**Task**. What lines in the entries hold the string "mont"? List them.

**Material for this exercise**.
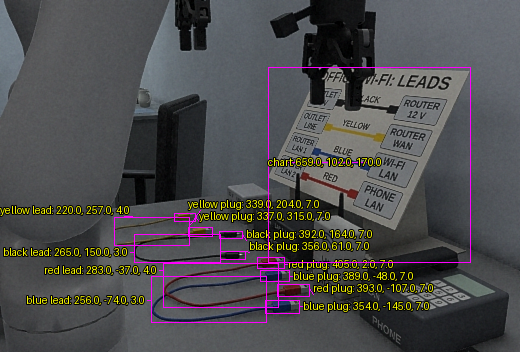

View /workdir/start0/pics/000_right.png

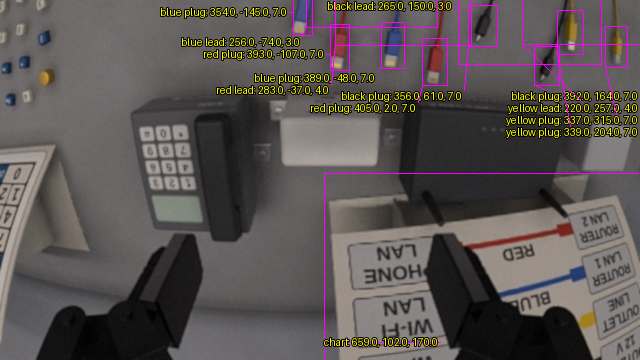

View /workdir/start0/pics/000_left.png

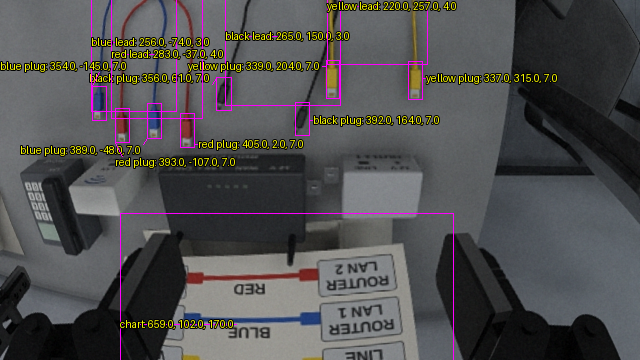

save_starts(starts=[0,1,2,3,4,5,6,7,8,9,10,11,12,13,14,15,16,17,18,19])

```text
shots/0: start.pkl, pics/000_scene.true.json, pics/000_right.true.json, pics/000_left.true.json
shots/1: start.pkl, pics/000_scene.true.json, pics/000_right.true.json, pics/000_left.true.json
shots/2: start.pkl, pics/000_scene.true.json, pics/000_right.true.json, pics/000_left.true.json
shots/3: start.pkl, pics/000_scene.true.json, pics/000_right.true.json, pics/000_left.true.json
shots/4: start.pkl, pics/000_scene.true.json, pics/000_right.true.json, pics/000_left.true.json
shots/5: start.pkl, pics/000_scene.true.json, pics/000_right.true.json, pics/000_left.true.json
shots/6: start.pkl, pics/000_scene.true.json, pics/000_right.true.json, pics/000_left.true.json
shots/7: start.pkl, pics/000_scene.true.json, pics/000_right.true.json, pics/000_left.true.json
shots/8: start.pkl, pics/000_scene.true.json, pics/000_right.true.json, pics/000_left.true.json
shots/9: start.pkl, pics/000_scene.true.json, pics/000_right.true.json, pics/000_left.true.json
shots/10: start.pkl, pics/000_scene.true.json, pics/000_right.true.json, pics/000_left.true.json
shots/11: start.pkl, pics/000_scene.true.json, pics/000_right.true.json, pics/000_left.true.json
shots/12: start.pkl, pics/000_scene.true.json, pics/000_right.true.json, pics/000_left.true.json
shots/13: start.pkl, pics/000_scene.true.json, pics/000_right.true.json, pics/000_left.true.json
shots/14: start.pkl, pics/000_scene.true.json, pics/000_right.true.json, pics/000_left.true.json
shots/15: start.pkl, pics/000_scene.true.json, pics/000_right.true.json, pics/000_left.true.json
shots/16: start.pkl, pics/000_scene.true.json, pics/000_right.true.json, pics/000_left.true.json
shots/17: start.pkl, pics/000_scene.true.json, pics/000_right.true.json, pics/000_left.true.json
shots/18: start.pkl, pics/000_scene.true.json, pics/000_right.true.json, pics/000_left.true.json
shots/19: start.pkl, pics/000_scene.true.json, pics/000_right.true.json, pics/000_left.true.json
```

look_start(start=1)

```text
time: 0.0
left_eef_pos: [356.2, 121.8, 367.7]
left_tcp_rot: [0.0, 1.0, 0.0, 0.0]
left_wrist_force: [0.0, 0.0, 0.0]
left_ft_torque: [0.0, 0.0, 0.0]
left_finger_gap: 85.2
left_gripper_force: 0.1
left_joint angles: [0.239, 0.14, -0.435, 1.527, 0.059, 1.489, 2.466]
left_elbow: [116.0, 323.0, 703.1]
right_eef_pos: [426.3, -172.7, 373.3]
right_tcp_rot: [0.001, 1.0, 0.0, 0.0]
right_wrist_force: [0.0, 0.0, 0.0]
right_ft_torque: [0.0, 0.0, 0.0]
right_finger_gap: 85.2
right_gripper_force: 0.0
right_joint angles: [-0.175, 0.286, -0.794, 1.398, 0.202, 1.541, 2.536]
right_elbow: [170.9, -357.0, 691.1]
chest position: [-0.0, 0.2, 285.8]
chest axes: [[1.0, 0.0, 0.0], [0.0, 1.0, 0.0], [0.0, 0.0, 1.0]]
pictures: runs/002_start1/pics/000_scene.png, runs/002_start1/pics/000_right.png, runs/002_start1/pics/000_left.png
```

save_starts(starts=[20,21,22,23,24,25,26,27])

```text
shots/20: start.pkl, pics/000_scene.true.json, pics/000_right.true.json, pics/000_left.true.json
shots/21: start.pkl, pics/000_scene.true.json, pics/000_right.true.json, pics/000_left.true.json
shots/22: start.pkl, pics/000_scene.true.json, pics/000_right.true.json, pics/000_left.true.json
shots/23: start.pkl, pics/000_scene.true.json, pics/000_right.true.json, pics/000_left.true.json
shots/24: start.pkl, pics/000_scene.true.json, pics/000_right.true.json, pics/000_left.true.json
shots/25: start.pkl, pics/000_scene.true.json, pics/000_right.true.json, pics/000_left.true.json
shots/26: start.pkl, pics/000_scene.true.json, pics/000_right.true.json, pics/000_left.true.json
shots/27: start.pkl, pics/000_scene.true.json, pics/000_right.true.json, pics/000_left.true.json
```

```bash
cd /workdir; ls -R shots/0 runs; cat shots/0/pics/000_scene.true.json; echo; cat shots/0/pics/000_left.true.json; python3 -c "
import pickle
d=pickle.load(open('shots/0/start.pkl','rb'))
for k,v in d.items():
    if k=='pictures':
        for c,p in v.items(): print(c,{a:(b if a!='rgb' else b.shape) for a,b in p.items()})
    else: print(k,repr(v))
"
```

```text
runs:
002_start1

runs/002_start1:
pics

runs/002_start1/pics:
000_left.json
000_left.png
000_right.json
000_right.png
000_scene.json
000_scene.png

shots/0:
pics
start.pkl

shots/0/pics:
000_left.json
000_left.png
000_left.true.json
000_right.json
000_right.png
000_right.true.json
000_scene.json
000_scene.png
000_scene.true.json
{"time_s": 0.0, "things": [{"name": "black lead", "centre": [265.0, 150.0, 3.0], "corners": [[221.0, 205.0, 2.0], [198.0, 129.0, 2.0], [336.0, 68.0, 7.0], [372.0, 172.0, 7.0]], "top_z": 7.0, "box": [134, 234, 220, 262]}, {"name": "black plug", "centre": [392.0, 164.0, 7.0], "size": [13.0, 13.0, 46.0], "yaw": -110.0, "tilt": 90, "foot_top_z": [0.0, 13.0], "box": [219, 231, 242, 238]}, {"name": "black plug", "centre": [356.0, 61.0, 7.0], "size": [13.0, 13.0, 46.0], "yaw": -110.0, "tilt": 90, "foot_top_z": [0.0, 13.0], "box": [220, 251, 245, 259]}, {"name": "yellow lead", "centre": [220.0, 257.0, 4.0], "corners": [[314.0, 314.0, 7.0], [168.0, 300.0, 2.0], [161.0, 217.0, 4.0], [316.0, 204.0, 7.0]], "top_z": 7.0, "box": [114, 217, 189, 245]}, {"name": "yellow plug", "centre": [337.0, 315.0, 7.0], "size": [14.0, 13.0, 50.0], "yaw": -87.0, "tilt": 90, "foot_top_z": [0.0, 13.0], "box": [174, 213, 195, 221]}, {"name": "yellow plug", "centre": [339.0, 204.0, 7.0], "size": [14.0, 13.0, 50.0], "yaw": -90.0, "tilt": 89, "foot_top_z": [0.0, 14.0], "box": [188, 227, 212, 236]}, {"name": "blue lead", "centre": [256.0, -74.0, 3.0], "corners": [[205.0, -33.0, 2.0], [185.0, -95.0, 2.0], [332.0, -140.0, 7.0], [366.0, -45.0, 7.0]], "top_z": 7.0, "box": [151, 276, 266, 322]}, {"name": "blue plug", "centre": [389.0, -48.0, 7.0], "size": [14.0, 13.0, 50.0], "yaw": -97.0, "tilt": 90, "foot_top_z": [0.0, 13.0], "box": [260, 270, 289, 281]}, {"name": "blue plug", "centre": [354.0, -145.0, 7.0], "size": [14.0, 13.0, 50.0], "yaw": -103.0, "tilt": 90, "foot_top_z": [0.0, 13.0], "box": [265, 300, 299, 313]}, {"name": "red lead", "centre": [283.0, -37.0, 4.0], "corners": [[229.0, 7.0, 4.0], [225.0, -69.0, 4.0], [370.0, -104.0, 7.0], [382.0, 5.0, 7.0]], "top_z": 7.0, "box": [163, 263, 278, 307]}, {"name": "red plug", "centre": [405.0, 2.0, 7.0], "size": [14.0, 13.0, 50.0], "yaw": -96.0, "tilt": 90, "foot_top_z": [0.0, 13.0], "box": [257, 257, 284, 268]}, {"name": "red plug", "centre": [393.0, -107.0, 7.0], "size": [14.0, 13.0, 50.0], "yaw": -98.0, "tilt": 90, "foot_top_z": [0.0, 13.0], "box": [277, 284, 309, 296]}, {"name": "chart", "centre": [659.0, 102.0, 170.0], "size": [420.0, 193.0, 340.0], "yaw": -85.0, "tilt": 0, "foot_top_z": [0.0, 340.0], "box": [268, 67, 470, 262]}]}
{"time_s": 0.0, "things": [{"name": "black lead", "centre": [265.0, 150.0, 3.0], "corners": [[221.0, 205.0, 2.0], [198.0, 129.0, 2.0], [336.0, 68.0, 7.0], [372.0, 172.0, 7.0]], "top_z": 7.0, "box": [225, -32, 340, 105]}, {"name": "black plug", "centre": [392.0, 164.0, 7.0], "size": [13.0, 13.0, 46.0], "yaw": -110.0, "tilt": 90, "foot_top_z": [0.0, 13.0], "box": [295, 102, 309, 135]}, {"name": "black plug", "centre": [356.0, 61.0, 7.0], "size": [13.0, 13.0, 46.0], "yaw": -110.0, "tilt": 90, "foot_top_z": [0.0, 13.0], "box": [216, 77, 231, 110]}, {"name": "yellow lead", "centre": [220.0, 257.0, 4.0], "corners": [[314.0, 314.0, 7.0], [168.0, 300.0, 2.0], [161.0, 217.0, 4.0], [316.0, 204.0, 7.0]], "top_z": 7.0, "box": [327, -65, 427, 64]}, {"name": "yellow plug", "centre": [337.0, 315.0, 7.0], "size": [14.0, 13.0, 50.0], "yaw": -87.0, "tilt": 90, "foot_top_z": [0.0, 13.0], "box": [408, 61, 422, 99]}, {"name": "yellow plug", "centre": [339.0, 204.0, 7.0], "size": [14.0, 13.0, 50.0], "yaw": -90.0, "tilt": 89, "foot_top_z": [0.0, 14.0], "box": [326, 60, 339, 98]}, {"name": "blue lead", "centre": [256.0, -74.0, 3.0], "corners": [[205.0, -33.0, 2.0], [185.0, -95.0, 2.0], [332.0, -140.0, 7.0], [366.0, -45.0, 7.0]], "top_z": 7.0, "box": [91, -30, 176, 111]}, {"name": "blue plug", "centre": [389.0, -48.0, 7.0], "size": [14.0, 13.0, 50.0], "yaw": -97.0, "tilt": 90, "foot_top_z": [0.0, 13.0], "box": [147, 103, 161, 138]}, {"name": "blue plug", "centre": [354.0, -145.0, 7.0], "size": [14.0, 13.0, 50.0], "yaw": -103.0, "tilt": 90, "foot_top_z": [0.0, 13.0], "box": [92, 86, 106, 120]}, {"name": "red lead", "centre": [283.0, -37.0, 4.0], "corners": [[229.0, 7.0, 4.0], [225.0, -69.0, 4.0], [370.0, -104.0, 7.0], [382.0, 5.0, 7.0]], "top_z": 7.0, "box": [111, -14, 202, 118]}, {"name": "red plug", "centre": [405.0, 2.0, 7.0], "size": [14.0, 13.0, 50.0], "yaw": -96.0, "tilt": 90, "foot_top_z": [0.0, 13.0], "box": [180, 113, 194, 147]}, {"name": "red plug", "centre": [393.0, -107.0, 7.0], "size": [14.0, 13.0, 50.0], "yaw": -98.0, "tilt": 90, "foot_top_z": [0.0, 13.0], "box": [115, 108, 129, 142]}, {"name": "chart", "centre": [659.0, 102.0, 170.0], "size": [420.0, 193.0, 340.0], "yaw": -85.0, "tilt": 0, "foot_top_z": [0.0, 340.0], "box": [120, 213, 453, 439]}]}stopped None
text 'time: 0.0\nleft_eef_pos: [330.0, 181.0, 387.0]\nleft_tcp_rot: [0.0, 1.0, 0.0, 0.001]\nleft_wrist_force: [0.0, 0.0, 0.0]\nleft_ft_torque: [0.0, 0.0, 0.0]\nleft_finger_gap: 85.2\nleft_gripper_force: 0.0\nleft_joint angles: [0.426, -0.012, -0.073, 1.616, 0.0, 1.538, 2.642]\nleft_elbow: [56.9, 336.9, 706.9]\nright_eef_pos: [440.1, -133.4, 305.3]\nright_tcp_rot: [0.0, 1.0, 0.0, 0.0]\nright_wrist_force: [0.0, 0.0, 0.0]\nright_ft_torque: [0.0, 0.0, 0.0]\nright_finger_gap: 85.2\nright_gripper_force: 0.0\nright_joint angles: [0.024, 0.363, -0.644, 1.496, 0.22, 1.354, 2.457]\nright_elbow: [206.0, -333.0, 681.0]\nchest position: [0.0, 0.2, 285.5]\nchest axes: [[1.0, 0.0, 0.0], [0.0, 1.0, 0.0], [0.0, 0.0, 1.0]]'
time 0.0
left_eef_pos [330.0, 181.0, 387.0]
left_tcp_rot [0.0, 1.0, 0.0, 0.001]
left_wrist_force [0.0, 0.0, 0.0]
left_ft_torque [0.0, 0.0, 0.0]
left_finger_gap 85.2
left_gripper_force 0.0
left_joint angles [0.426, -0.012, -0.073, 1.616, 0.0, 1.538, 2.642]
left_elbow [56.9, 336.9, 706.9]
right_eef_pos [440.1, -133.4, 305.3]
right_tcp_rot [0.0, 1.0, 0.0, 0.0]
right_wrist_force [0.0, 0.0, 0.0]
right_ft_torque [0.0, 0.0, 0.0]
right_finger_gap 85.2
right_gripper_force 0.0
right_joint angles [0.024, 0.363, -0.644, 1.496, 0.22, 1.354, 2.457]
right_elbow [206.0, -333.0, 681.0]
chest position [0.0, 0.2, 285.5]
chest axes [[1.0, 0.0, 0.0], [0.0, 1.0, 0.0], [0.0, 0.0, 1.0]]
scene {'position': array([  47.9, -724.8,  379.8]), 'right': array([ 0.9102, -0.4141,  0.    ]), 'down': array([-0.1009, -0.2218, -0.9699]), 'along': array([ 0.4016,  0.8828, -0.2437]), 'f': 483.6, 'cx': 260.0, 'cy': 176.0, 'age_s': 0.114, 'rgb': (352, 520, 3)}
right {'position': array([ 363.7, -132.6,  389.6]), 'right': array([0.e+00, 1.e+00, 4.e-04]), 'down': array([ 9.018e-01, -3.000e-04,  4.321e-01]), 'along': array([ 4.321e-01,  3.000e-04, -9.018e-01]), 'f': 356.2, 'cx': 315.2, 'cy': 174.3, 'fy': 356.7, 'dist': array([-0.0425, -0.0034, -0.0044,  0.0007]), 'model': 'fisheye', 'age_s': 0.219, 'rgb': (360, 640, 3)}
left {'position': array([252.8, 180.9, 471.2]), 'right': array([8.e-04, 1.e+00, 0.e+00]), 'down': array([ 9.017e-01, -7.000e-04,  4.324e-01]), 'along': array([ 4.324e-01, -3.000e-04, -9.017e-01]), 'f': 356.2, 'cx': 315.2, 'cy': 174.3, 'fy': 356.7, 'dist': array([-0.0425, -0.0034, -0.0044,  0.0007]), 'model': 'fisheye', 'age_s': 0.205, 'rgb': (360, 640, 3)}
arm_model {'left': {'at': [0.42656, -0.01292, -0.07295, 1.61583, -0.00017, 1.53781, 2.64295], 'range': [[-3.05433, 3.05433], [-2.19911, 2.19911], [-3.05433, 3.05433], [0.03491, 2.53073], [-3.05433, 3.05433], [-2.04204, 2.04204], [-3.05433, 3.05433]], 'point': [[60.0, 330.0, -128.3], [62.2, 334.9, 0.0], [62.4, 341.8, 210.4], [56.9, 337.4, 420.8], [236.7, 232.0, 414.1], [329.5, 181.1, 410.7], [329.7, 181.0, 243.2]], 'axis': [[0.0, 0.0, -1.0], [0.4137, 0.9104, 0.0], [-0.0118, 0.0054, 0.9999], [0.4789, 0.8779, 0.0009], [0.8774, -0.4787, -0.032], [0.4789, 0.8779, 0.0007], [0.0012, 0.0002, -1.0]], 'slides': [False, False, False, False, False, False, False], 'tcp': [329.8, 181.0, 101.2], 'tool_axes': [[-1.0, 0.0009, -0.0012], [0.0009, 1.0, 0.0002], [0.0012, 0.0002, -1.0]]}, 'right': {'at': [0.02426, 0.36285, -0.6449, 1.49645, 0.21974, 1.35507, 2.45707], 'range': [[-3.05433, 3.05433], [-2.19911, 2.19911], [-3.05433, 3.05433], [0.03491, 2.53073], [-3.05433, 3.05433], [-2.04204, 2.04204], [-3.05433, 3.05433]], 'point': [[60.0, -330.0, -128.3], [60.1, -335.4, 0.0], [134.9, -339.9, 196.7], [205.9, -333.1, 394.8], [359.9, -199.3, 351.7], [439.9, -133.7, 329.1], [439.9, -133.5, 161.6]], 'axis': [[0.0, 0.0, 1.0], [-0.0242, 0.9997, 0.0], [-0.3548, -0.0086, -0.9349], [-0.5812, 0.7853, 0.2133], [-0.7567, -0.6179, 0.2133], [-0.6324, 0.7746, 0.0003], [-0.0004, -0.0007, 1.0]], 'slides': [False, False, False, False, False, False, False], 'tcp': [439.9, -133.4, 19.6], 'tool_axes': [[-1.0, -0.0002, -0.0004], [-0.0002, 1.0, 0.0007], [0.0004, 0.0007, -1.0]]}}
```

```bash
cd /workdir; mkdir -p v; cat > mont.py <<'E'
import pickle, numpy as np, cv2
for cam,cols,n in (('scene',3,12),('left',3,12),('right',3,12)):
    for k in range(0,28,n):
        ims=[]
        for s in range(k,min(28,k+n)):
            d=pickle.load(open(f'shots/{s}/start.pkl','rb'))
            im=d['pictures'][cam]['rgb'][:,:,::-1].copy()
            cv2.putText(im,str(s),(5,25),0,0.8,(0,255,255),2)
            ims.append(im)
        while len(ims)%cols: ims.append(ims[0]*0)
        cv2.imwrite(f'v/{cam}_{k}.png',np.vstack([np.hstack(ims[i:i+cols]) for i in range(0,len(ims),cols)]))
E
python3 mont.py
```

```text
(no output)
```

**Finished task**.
cd /workdir; mkdir -p v; cat > mont.py <<'E'
python3 mont.py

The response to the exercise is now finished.